Zoals u kunt zien, komen de velden PositionID en DepartmentID overeen met posities en afdelingen. U kunt dus de velden Positie en Afdeling in de tabel Medewerkers verwijderen door de volgende opdracht uit te voeren:

ALTER TABLE Employees DROP COLUMN Position,Department

Voer nu deze instructie uit:

SELECT * FROM Employees
ID Naam Verjaardag E-mail Positie-ID Afdelings-ID
1000 Jan NULL NULL 2 1
1001 Daniël NULL NULL 3 3
1002 Mike NULL NULL 1 2
1003 Jordanië NULL NULL 4 3

Therefore, we do not have information overload. We can define the names of positions and departments by their identifiers using the values in the reference tables:

SELECT e.ID,e.Name,p.Name PositionName,d.Name DepartmentName FROM Employees e LEFT JOIN Departments d ON d.ID=e.DepartmentID LEFT JOIN Positions p ON p.ID=e.PositionID
ID Name PositionName DepartmentName
1000 John CEO Administration
1001 Daniel Programmer IT
1002 Mike Accountant Accounts dept
1003 Jordan Senior programmer IT

In the object inspector, we can see all the objects created for this table. Here we can also manipulate these objects in different ways, for example, rename or delete the objects.

In addition, it should be noted that it is possible to create a recursive reference.

Let’s consider this particular example.

Let’s add the ManagerID field to the table with employees. This new field will define an employee to whom this employee is subordinated.

ALTER TABLE Employees ADD ManagerID int

This field permits the NULL value as well.

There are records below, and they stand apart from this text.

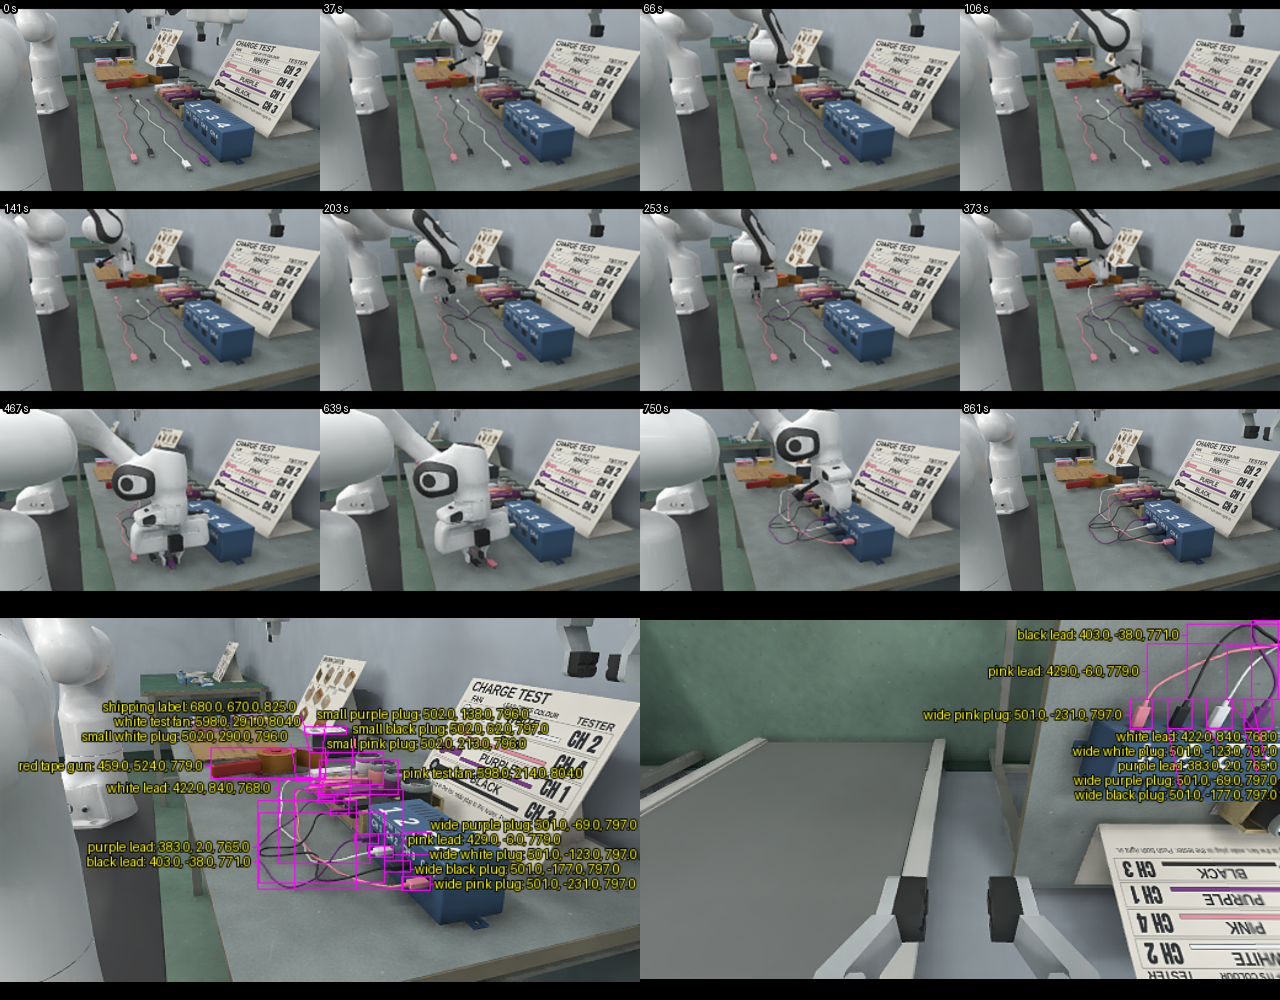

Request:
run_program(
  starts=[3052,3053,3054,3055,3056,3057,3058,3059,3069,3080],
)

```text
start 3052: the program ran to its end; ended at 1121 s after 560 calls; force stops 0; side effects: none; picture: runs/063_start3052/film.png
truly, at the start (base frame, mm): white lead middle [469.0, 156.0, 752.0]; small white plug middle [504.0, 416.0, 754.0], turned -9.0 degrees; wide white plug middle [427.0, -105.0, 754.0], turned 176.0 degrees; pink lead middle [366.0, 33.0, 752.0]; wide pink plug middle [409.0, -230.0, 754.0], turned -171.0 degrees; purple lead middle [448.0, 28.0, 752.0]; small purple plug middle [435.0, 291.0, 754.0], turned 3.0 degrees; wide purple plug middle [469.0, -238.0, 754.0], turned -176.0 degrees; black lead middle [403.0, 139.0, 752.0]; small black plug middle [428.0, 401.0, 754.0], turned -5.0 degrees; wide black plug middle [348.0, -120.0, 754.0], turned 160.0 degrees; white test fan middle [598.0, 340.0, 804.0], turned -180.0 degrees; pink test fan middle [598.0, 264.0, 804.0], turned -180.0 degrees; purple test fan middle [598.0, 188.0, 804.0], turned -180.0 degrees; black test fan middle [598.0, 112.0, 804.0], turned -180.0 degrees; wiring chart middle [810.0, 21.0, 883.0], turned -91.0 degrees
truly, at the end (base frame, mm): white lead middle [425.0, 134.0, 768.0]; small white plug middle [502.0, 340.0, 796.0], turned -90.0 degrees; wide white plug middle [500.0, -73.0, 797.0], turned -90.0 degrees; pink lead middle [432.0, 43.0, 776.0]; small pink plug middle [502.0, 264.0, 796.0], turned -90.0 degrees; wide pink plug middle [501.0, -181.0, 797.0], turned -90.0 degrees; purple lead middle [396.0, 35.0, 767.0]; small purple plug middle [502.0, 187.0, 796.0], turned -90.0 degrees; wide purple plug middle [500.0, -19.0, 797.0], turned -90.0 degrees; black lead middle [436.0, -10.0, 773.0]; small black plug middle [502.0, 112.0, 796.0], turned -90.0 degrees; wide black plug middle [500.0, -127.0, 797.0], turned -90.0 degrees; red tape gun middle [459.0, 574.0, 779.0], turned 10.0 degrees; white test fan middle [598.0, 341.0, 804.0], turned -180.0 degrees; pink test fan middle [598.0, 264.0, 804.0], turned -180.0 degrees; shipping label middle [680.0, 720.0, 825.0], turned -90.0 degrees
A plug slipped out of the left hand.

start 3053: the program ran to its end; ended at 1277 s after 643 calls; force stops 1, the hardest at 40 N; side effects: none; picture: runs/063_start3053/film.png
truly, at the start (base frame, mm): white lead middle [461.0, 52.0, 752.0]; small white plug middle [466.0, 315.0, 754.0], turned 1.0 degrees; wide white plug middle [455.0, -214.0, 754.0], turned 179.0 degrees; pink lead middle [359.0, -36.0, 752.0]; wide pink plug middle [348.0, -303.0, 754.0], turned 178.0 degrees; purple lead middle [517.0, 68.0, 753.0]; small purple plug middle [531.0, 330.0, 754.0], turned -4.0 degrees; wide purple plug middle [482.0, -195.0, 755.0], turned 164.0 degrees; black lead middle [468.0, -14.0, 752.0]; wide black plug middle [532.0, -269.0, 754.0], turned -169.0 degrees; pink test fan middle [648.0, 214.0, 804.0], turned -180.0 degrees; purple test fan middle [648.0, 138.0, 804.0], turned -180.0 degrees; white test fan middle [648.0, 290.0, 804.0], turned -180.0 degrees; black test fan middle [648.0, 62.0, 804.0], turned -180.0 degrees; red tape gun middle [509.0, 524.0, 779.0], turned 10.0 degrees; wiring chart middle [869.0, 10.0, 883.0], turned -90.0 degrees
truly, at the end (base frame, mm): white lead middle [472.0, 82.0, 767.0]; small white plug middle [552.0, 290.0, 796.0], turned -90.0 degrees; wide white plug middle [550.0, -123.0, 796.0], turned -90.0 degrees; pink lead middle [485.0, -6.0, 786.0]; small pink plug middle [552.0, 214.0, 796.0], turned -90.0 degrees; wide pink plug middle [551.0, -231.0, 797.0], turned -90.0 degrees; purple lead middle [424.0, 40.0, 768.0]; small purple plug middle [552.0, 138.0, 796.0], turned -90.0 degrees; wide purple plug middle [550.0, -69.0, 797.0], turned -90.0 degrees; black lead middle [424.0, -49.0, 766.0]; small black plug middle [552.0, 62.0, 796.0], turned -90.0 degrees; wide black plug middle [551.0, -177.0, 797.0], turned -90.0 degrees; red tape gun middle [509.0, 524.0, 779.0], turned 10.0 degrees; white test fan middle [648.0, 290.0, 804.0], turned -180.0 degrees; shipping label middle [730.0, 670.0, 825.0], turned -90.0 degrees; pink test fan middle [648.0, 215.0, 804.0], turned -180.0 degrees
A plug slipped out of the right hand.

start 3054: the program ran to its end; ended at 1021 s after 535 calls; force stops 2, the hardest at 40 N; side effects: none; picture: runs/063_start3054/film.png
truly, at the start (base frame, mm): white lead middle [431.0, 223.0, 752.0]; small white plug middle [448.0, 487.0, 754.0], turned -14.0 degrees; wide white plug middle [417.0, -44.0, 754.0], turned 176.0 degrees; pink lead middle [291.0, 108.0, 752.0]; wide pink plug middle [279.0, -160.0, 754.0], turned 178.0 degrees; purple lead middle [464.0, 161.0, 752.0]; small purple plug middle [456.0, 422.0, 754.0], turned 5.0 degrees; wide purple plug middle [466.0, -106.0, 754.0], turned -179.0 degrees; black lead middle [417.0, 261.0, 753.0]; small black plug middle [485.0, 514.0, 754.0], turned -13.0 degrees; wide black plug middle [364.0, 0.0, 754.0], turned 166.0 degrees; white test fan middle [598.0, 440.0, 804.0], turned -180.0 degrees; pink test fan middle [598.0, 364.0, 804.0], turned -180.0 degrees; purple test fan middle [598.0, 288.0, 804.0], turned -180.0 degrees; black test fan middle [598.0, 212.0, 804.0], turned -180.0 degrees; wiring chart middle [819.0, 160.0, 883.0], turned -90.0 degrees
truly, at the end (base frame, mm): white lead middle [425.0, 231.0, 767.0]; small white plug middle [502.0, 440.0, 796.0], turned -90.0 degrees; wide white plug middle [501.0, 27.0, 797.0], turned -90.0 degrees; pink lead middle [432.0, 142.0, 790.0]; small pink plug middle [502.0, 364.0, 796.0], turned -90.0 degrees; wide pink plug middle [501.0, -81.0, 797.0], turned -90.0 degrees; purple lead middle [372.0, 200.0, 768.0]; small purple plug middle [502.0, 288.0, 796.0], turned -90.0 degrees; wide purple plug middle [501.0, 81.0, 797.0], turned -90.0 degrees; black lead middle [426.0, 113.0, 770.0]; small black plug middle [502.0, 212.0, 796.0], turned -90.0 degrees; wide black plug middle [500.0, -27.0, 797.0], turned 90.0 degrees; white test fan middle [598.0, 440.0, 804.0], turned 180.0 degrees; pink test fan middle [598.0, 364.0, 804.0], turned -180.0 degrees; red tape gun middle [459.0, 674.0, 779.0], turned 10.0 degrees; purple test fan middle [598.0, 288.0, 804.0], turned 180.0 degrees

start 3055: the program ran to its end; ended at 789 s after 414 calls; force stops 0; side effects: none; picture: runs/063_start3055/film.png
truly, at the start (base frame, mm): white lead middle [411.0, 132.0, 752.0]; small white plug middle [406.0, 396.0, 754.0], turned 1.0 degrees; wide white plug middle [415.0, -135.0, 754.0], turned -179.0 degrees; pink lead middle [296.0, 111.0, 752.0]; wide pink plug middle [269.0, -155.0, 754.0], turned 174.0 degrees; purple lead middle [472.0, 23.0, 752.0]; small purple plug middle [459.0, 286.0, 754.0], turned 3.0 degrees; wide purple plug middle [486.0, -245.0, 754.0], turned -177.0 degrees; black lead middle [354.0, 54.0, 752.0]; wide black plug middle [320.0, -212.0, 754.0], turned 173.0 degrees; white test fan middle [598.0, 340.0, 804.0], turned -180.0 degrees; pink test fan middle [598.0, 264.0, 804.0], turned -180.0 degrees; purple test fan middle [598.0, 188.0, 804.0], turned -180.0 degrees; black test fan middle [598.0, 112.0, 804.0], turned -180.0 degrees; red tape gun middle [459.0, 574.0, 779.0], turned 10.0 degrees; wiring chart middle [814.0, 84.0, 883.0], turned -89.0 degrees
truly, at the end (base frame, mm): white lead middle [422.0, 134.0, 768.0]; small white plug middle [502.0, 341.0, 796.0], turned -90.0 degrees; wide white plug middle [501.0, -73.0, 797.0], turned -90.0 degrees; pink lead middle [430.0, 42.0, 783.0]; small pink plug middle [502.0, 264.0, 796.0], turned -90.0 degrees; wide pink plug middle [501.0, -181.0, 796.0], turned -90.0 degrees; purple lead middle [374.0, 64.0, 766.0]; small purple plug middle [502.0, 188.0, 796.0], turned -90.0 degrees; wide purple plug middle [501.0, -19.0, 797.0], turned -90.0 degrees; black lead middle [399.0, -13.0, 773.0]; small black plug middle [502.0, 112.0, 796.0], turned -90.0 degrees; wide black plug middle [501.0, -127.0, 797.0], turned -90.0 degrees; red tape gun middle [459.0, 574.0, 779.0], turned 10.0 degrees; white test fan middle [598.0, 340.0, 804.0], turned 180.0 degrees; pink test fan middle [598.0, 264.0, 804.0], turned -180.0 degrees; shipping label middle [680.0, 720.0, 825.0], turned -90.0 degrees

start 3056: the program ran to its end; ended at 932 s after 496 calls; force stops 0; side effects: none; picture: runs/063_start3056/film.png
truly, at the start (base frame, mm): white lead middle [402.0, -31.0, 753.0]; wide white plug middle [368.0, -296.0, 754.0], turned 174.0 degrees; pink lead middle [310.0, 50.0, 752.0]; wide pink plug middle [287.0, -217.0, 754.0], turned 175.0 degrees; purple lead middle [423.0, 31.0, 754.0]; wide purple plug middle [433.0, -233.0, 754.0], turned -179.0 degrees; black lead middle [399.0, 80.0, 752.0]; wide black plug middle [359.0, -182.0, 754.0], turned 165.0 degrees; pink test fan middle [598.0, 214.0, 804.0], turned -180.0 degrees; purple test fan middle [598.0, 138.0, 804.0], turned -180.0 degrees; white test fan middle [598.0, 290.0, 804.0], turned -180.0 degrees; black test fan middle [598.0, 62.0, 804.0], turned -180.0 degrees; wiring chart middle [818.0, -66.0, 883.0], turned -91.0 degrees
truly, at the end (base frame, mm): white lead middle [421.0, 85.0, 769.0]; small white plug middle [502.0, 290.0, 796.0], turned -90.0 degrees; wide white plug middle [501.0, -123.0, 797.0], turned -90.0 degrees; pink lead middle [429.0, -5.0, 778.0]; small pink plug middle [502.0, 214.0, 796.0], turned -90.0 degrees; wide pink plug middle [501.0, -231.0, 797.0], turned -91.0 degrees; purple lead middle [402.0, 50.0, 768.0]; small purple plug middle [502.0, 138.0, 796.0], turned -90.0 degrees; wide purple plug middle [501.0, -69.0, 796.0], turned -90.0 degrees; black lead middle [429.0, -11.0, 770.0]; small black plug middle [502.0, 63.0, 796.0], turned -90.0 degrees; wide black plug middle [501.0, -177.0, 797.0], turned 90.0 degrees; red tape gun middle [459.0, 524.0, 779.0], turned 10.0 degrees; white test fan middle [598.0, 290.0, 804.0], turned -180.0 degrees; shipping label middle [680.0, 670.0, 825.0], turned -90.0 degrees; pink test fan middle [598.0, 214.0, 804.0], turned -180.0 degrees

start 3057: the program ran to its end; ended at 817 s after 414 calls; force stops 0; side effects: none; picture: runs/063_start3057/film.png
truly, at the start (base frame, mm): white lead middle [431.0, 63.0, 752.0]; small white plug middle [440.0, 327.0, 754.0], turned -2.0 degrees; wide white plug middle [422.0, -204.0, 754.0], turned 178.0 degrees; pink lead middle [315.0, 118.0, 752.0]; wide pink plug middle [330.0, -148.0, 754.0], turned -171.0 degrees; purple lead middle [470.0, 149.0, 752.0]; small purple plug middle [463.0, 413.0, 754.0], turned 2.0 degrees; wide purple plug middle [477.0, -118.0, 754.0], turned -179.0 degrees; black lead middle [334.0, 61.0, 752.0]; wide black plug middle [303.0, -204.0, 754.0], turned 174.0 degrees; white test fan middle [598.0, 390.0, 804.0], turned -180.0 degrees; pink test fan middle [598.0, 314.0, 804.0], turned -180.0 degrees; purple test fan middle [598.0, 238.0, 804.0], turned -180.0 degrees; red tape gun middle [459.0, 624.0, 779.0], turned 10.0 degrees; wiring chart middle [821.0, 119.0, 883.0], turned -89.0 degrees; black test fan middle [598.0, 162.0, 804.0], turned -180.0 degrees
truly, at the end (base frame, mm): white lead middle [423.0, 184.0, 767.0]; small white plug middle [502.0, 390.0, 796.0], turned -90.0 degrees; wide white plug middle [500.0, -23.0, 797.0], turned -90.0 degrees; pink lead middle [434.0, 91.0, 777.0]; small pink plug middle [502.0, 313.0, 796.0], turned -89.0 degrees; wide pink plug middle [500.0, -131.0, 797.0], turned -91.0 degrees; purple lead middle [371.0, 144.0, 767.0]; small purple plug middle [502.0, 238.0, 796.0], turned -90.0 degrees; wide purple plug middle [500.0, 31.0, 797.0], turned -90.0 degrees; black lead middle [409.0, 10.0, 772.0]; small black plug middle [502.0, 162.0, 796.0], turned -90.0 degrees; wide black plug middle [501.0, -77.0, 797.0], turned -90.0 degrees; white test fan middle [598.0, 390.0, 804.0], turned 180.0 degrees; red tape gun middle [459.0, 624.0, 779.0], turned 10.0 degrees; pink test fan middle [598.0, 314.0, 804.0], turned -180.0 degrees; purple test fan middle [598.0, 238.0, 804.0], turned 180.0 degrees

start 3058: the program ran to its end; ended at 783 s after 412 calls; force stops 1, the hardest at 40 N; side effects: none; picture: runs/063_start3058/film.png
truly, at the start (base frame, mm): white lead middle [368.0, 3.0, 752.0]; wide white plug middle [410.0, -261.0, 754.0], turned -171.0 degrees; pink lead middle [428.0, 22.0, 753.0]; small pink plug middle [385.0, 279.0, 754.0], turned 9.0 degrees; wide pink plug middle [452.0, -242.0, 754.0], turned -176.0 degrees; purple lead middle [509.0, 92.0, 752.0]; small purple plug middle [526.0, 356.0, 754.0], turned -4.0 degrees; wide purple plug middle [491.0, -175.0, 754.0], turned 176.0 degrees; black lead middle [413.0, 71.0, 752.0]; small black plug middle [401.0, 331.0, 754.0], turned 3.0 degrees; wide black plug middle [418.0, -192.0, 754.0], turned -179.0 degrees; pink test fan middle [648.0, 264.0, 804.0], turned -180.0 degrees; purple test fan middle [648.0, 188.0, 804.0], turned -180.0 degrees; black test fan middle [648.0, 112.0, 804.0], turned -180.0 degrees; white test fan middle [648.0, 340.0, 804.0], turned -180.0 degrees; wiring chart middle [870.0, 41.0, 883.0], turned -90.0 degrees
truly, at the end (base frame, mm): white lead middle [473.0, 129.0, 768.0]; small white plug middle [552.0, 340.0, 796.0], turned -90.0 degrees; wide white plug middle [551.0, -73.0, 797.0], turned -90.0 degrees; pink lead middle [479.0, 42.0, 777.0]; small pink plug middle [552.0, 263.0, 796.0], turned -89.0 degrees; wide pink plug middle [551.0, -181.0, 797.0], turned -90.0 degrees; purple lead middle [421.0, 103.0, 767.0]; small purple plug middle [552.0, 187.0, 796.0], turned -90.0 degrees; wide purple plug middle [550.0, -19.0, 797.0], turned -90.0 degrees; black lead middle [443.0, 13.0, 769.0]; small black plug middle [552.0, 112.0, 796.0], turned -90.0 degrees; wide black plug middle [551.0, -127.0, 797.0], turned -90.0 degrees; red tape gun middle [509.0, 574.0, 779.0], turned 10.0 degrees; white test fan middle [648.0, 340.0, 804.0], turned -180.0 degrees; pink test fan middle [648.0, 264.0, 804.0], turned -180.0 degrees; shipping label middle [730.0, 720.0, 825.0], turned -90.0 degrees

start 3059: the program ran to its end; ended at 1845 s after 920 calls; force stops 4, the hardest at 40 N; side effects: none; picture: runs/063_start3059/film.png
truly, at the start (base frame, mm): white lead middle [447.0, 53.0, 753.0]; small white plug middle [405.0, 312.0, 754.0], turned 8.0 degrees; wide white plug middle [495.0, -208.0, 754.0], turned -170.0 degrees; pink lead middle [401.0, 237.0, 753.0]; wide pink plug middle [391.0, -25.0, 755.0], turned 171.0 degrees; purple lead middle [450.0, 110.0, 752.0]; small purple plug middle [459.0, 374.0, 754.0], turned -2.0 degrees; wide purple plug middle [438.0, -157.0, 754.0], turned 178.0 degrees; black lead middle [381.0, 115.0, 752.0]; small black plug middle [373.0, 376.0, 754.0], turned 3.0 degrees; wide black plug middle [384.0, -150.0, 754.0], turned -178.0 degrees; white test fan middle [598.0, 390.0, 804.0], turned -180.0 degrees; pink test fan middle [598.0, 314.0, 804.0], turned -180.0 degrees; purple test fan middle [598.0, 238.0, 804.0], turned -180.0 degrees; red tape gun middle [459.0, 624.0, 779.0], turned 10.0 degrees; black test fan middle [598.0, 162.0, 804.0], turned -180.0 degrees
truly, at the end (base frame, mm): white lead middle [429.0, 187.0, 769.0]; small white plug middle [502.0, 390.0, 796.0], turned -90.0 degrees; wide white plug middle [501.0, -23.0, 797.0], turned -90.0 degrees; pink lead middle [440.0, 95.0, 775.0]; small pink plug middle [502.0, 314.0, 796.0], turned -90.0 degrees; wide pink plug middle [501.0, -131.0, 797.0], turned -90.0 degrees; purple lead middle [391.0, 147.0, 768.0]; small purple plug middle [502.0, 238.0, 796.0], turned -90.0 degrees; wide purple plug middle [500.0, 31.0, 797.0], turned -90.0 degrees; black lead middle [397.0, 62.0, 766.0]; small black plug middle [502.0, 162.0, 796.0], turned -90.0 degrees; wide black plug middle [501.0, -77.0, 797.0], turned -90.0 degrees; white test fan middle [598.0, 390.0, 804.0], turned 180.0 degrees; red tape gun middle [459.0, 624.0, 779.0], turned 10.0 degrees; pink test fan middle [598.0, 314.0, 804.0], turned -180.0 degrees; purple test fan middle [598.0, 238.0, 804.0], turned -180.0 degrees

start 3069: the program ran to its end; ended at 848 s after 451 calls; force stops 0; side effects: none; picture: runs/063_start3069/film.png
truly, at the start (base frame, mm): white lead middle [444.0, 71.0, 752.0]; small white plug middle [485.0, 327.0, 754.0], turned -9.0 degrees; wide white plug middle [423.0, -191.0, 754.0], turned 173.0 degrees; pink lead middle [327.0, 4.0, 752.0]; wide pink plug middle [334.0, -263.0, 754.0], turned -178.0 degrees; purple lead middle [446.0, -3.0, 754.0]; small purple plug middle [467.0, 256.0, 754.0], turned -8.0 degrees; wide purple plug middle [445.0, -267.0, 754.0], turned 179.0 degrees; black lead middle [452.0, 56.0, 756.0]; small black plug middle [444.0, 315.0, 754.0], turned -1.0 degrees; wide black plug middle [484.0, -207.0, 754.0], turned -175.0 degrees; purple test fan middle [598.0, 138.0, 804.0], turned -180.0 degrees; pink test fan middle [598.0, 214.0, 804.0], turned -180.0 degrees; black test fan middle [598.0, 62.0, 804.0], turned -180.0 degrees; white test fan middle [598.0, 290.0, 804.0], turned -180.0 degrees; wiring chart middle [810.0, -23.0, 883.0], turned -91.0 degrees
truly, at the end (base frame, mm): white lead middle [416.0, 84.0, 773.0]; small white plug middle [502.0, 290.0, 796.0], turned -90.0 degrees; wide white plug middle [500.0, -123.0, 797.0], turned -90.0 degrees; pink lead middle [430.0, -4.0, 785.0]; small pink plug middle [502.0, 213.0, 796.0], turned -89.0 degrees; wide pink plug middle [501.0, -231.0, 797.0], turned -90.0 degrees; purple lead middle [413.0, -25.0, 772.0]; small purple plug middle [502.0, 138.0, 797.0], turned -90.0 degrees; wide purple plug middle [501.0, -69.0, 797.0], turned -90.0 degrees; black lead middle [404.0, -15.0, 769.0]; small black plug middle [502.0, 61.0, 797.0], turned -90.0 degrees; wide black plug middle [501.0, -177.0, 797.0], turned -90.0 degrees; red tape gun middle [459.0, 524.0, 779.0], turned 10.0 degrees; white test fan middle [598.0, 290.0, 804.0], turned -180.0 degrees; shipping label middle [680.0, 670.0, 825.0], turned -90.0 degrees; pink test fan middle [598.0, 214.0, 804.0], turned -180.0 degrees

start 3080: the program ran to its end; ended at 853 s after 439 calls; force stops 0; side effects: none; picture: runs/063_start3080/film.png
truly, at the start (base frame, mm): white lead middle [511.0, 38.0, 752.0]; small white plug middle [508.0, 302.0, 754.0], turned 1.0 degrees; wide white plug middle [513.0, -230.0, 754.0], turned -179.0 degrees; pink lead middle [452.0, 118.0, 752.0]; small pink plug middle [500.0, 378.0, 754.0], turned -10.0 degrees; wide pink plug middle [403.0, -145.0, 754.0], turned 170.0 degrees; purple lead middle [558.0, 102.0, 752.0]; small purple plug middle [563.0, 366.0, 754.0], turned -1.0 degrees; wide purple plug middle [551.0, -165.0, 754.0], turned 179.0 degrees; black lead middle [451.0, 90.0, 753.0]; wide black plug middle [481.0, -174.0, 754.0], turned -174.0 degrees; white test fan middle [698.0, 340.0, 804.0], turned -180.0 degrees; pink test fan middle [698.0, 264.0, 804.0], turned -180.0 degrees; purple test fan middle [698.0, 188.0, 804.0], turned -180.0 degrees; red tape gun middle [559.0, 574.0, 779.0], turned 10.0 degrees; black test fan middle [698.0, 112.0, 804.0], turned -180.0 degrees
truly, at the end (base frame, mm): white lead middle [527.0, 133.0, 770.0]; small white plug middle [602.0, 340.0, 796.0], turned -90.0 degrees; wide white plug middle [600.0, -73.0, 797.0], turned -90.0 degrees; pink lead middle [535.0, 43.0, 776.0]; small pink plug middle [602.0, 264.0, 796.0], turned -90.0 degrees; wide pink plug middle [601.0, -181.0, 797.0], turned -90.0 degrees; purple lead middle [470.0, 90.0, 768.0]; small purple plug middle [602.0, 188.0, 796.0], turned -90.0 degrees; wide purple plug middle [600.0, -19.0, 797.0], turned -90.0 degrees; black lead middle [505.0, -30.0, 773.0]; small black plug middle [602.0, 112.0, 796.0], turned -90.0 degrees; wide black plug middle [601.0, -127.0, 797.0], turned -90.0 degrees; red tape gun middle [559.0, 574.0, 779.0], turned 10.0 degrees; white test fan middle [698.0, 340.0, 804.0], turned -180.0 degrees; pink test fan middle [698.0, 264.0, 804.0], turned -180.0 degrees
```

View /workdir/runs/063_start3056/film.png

Now, we will create a FOREIGN KEY for the Employees table:

ALTER TABLE Employees ADD CONSTRAINT FK_Employees_ManagerID FOREIGN KEY (ManagerID) REFERENCES Employees(ID)

Then create a diagram and check how our tables are linked:

As you can see, the Employees table is linked with the Positions and Departments tables and is a recursive reference.

Finally, I would like to note that reference keys can include additional properties such as ON DELETE CASCADE and ON UPDATE CASCADE. They define the behavior when deleting or updating a record that is referenced from the reference table. If these properties are not specified, then we cannot change the ID of the record in the reference table referenced from the other table. Also, we cannot delete this record from the reference table until we remove all the rows that refer to this record or update the references to another value in these rows.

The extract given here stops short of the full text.